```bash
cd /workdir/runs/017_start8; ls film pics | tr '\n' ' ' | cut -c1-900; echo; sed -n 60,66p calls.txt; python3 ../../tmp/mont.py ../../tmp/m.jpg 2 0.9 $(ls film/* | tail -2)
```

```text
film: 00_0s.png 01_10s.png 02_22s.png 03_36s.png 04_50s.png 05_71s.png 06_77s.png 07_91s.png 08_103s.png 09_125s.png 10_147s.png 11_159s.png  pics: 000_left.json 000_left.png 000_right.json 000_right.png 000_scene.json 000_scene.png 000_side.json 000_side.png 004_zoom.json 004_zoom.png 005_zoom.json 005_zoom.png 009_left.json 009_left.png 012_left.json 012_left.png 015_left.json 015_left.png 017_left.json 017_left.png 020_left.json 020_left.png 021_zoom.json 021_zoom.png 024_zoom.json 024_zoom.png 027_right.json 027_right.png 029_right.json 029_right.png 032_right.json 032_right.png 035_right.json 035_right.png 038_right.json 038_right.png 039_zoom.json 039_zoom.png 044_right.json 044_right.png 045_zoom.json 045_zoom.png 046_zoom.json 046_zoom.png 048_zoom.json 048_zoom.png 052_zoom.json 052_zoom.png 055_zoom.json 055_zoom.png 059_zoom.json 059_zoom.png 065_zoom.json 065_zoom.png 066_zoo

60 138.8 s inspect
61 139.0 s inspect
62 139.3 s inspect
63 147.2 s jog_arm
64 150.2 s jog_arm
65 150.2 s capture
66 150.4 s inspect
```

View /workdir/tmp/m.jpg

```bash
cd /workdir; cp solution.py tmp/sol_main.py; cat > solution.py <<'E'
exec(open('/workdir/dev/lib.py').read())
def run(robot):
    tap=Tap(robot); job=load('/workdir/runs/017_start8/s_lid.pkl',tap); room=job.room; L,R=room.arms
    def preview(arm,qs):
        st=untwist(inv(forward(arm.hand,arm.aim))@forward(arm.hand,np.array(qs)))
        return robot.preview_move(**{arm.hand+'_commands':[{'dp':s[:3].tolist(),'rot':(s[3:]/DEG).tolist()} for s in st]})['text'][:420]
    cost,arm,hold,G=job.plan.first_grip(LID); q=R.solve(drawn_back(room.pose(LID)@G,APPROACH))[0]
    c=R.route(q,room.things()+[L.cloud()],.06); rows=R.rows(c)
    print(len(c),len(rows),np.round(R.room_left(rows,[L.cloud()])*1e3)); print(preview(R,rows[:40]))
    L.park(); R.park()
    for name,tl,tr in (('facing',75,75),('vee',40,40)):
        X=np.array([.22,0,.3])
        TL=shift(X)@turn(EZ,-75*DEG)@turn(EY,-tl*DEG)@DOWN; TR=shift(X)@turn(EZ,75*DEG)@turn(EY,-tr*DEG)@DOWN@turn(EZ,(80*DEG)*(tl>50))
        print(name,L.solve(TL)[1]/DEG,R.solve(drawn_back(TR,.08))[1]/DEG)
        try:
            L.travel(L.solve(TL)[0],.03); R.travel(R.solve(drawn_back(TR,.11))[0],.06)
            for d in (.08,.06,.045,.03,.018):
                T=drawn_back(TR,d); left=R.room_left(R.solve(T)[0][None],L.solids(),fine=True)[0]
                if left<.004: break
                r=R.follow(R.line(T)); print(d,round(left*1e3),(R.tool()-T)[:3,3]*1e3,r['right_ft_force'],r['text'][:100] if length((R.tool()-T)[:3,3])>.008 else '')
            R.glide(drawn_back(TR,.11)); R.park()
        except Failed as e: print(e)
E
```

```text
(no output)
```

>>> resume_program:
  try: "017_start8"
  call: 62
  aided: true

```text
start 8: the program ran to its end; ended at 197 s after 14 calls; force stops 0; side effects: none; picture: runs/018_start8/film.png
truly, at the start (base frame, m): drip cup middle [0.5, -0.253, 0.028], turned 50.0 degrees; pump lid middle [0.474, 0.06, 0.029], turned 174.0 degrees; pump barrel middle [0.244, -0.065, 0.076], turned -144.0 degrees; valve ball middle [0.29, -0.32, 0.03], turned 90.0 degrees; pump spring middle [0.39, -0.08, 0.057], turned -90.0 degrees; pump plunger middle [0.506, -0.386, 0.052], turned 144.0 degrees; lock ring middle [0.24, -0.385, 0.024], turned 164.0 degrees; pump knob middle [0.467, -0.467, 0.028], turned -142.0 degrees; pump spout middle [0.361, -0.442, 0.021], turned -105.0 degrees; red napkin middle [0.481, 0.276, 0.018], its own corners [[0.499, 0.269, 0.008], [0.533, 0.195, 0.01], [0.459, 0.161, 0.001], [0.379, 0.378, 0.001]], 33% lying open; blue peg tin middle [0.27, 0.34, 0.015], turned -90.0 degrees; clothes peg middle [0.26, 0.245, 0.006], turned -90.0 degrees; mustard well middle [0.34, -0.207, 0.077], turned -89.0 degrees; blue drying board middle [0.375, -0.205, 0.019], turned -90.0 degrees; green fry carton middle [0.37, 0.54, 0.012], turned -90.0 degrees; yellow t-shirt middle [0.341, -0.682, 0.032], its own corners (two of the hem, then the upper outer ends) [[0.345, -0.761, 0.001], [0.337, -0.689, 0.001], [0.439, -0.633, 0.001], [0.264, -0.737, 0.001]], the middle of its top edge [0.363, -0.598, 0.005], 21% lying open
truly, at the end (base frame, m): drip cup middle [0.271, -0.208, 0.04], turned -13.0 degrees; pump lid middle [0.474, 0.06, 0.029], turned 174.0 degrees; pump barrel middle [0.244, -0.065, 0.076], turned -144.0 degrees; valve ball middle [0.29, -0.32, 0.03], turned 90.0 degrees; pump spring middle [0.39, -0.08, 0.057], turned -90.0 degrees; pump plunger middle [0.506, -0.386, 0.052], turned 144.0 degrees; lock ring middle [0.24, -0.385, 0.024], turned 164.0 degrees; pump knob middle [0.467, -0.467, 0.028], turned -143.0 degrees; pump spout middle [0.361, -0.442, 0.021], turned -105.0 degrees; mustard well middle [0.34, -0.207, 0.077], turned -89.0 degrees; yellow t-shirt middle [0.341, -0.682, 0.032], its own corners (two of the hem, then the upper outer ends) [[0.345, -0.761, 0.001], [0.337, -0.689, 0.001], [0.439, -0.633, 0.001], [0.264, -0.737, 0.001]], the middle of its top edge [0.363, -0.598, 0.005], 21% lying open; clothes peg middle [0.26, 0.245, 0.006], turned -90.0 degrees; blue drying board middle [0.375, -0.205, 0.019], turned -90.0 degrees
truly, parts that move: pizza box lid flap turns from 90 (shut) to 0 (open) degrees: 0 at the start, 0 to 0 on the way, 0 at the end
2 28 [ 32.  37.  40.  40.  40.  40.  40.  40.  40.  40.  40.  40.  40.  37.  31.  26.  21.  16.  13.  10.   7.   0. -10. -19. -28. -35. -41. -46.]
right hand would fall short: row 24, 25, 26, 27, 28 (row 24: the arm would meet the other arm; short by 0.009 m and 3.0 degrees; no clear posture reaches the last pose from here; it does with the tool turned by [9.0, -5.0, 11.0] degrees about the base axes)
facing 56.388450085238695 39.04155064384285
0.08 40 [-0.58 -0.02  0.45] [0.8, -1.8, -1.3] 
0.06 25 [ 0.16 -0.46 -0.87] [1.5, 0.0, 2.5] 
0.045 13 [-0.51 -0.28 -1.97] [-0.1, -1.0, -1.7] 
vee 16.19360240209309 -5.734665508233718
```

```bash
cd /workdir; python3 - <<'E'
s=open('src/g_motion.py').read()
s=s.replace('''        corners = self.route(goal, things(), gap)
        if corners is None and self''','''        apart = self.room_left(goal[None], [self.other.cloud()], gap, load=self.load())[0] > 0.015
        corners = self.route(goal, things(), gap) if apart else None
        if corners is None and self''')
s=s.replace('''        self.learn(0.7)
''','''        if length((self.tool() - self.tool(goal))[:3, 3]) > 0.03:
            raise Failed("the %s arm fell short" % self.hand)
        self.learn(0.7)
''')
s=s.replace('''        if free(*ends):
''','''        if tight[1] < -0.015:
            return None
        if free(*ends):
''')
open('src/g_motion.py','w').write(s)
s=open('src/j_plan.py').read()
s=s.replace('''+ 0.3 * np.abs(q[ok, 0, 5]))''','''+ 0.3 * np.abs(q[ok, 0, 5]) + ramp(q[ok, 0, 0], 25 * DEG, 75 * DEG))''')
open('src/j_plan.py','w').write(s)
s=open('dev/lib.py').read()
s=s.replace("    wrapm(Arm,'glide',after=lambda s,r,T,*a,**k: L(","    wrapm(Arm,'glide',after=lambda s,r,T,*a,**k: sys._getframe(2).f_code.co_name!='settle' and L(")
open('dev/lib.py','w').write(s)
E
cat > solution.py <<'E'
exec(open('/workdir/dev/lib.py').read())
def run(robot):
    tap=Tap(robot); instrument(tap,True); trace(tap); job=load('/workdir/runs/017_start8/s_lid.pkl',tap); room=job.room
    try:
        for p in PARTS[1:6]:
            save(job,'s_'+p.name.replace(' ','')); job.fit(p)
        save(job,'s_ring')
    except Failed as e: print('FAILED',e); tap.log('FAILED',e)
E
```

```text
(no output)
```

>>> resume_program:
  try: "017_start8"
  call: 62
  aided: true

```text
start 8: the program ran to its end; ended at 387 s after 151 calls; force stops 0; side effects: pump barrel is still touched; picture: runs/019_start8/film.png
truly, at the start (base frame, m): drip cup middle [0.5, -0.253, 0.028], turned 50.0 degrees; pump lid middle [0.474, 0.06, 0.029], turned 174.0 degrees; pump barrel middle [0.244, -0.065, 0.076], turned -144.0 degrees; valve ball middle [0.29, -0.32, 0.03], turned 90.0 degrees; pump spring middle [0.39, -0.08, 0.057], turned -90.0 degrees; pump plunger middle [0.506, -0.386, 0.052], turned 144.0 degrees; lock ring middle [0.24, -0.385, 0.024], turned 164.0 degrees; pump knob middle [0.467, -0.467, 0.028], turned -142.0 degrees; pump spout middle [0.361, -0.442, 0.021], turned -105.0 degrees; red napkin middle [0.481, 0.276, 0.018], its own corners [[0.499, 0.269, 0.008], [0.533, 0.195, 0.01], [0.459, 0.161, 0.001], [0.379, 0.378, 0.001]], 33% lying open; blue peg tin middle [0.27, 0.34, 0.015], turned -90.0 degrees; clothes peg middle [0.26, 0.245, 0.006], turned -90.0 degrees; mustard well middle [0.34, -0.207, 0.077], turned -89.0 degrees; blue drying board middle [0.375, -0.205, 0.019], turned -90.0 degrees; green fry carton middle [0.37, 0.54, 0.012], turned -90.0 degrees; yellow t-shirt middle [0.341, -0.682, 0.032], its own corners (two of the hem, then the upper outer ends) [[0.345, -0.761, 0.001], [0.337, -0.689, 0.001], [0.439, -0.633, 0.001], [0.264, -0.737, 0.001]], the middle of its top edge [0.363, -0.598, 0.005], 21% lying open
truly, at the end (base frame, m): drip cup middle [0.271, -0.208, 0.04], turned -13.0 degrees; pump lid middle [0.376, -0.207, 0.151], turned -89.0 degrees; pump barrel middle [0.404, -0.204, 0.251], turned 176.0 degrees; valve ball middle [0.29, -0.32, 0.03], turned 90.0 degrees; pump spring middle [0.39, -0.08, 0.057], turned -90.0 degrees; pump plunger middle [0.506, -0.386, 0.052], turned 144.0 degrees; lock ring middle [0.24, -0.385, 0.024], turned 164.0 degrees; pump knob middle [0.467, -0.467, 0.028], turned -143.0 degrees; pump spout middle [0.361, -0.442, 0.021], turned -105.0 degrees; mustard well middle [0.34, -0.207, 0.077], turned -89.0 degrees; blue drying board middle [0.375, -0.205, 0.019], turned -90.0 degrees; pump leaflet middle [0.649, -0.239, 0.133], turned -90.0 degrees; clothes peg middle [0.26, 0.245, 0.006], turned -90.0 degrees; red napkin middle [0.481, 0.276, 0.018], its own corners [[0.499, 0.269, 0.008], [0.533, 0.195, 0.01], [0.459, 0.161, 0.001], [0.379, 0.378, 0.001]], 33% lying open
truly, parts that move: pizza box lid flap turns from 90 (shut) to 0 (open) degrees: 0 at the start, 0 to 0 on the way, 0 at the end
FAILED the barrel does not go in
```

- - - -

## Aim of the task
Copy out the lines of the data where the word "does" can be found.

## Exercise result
right hand would fall short: row 24, 25, 26, 27, 28 (row 24: the arm would meet the other arm; short by 0.009 m and 3.0 degrees; no clear posture reaches the last pose from here; it does with the tool turned by [9.0, -5.0, 11.0] degrees about the base axes)
FAILED the barrel does not go in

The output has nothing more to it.